ここで, オンのセルは, X, Y を座標を示す整数とした時, p(X,Y) というファ
ンクタ p/2 のデータ構造とします。

また, オンのセルのリストは, それらの座標にしたがって昇順にソートされて
いるとします。ここで, 二つの座標 p(X0,Y0), p(X1,Y1) は, Y0 < Y1 あるいは 
Y0 = Y1 で X0 < X1 のとき, そしてそのときのみ, p(X0,Y0) < p(X1,Y1) である
とします。

例(グライダー): 
	?- life:compute(4,[        p(2,1),
		                           p(3,2),
			   p(1,3), p(2,3), p(3,3)],Result).
に対して, 

	Result = [         p(3,2),
                                   p(4,3),
	  	   p(2,4), p(3,4), p(4,4)].
が求まります。


2.2 入力データの範囲について

入力データ中, および指定した最終世代までの間の各世代におけるオンのセル
座標は -2^20 から 2^20 の範囲にあるものとします。



2.3 プログラミング上の制限および注意点。

  ・C 言語のインライン挿入を使わないで下さい。
  ・並列なので, @node 使わないと意味がないことに留意して下さい。



3. 応募作品に対する判定について

  入賞は審査委員会の定めるいくつかの初期状態パターンに対して要した計算
時間を主たる基準に, プログラムの構成と美しさ, 利用している手法の面白さ, 
添付文書のわかりやすさなどを考慮に入れて審査の上, 決定します。



4. 参考(グラフィカルユーザインターフェースなどについて)

  参考としてメインルーチンとグラフィカルユーザインターフェースのプログ
ラム, およびサンプル入力とその出力を添付します。
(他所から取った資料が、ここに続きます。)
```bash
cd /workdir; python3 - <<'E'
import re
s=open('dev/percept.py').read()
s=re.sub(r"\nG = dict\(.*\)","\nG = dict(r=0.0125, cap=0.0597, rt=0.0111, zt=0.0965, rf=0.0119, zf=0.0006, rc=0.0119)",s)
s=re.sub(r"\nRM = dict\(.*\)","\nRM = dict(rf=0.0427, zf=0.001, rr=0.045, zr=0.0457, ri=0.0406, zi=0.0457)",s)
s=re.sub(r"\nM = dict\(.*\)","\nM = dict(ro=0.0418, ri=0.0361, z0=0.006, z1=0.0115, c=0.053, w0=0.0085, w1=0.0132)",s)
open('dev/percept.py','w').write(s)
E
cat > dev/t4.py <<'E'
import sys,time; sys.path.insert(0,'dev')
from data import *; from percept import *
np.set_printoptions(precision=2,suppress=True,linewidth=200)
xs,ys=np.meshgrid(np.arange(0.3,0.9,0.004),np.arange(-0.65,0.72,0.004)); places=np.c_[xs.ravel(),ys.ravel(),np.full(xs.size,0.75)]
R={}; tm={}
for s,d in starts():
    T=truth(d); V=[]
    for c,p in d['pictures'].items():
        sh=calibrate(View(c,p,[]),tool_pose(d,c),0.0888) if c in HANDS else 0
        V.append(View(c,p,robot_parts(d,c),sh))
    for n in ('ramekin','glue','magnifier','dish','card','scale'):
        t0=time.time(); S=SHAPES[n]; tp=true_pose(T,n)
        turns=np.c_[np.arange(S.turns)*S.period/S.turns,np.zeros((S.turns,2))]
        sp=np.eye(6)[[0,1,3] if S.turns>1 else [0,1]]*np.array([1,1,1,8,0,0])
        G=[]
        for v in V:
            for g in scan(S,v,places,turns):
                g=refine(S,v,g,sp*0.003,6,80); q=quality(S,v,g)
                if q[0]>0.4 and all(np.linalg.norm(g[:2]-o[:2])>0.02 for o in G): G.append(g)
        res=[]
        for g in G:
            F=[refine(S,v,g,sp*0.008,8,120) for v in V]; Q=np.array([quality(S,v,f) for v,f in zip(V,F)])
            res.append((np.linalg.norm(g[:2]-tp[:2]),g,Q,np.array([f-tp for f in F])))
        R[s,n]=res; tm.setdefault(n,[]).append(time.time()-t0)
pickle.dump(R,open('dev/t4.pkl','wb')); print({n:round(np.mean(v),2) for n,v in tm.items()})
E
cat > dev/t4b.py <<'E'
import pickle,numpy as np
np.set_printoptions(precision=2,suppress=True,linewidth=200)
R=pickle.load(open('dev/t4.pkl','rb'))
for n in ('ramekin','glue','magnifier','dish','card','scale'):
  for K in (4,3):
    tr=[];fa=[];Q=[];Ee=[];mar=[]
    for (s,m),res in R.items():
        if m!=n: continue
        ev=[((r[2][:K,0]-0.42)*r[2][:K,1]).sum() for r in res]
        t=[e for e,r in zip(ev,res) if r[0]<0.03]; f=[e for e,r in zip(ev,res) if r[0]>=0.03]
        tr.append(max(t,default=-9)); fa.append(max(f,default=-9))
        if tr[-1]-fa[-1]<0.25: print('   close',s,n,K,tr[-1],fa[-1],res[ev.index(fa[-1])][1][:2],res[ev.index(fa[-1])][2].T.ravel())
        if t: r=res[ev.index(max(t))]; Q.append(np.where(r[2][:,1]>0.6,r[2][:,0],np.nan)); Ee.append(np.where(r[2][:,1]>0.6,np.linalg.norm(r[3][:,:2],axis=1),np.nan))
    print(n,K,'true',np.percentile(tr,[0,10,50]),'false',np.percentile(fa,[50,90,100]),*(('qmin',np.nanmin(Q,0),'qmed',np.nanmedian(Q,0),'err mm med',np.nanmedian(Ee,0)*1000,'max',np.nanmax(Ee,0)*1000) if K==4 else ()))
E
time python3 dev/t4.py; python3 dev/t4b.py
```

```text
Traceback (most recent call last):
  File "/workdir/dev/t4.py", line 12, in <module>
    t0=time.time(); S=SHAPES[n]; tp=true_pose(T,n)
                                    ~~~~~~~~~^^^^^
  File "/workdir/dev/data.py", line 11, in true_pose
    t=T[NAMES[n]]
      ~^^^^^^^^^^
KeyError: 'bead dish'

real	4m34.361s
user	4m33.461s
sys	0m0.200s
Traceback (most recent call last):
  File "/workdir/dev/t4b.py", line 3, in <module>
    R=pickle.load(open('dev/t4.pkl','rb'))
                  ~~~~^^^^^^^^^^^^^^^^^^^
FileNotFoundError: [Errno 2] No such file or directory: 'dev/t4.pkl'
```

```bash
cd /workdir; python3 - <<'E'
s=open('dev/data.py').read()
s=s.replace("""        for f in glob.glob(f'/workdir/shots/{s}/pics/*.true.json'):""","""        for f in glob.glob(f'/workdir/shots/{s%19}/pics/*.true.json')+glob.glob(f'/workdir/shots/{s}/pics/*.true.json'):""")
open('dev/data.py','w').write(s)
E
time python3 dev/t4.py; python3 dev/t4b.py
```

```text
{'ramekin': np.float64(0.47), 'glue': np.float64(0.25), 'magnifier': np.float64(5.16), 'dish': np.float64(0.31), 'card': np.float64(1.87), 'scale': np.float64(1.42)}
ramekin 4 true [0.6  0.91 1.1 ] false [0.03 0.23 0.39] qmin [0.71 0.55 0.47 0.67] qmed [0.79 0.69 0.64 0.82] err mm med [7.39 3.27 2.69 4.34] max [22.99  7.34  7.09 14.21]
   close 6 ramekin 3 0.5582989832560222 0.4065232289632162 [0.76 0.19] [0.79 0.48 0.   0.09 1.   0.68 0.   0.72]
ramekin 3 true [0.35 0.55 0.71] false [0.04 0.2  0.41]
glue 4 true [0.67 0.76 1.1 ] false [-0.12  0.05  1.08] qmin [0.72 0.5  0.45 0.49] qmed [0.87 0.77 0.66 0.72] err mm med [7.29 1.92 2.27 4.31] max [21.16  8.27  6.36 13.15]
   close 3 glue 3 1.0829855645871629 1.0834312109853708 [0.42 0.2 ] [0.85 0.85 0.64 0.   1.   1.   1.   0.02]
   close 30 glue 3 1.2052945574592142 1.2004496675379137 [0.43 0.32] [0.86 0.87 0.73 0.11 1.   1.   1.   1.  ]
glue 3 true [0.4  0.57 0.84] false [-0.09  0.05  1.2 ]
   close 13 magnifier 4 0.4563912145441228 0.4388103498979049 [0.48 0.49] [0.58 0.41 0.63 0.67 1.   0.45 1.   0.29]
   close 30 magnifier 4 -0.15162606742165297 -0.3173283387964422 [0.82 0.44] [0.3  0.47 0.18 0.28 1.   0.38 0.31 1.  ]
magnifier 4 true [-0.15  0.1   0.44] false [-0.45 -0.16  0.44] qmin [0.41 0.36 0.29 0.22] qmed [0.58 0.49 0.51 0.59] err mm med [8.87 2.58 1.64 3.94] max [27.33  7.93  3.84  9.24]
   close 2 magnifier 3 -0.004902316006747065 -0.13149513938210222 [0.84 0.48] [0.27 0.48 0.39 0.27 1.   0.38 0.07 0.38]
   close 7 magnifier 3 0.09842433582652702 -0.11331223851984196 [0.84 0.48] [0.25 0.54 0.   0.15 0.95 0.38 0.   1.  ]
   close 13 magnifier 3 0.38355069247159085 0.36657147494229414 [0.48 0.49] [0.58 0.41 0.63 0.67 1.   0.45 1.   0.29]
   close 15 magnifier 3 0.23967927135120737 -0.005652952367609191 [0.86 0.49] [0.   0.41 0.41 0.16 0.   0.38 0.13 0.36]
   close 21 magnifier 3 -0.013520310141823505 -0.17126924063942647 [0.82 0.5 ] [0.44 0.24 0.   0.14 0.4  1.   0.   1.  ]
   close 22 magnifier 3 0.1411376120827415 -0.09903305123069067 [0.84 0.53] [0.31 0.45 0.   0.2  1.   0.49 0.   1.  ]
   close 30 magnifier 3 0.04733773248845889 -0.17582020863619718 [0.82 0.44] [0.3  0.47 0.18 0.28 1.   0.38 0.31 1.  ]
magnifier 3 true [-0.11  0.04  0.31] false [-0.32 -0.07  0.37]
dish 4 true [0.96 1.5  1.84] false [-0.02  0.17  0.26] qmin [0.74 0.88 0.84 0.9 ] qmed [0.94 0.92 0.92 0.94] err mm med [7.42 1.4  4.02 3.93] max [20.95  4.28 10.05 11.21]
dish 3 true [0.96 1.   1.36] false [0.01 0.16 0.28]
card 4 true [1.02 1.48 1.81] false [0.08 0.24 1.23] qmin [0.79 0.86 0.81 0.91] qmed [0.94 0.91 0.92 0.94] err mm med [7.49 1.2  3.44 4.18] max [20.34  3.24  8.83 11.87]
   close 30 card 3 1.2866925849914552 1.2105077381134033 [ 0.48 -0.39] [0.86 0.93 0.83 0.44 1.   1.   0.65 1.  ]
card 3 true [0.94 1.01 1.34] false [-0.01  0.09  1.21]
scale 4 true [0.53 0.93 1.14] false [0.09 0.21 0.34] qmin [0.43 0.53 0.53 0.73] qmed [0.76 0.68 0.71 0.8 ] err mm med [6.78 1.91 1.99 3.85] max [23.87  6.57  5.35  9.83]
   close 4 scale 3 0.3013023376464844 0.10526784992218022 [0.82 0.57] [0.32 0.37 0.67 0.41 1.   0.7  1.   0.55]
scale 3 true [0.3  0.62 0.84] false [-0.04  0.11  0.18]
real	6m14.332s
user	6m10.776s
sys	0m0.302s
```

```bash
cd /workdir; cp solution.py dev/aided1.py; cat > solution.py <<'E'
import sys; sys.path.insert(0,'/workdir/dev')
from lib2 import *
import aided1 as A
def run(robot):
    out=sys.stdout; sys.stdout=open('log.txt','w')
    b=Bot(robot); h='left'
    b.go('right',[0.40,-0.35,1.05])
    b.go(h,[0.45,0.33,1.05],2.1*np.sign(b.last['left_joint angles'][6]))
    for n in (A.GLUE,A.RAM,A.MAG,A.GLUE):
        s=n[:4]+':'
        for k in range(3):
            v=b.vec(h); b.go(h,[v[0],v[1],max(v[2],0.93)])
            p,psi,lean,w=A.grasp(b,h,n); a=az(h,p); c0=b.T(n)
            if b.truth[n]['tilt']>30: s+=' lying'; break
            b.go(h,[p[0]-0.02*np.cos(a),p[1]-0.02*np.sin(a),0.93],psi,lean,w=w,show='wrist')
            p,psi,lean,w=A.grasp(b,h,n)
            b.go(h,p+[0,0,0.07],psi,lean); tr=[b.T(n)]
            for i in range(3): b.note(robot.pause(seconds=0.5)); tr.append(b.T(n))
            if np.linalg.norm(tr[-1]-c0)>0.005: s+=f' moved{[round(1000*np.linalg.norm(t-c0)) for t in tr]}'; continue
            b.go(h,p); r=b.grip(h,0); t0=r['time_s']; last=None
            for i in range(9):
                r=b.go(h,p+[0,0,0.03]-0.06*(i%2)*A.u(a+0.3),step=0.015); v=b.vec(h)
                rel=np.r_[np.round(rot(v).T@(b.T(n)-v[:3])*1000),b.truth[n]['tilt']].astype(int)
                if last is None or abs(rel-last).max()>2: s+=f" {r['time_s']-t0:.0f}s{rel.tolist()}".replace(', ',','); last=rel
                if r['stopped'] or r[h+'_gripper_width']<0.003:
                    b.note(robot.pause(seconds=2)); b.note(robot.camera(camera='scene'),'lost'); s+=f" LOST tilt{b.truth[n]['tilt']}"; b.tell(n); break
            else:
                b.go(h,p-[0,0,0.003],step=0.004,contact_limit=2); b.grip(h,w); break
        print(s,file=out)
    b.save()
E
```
tar, gzip されています。
(Mail で受けとる場合はさらに uuencode されています。)利用方法等の詳細
については, 解凍後 README を参照して下さい。



添付プログラム(ftp)

  (なお、希望者には mail にておくります。宛先(klic-contest@icot.or.jp)に
  「並列環境部門、添付プログラム希望」とメールして下さい)

  添付プログラムの README 参照 → [日本語], [English]

  このプログラムは, 変更されることがあります。その際, 変更については, 
本コンテストの応募者のメイリングリストにより通知されます。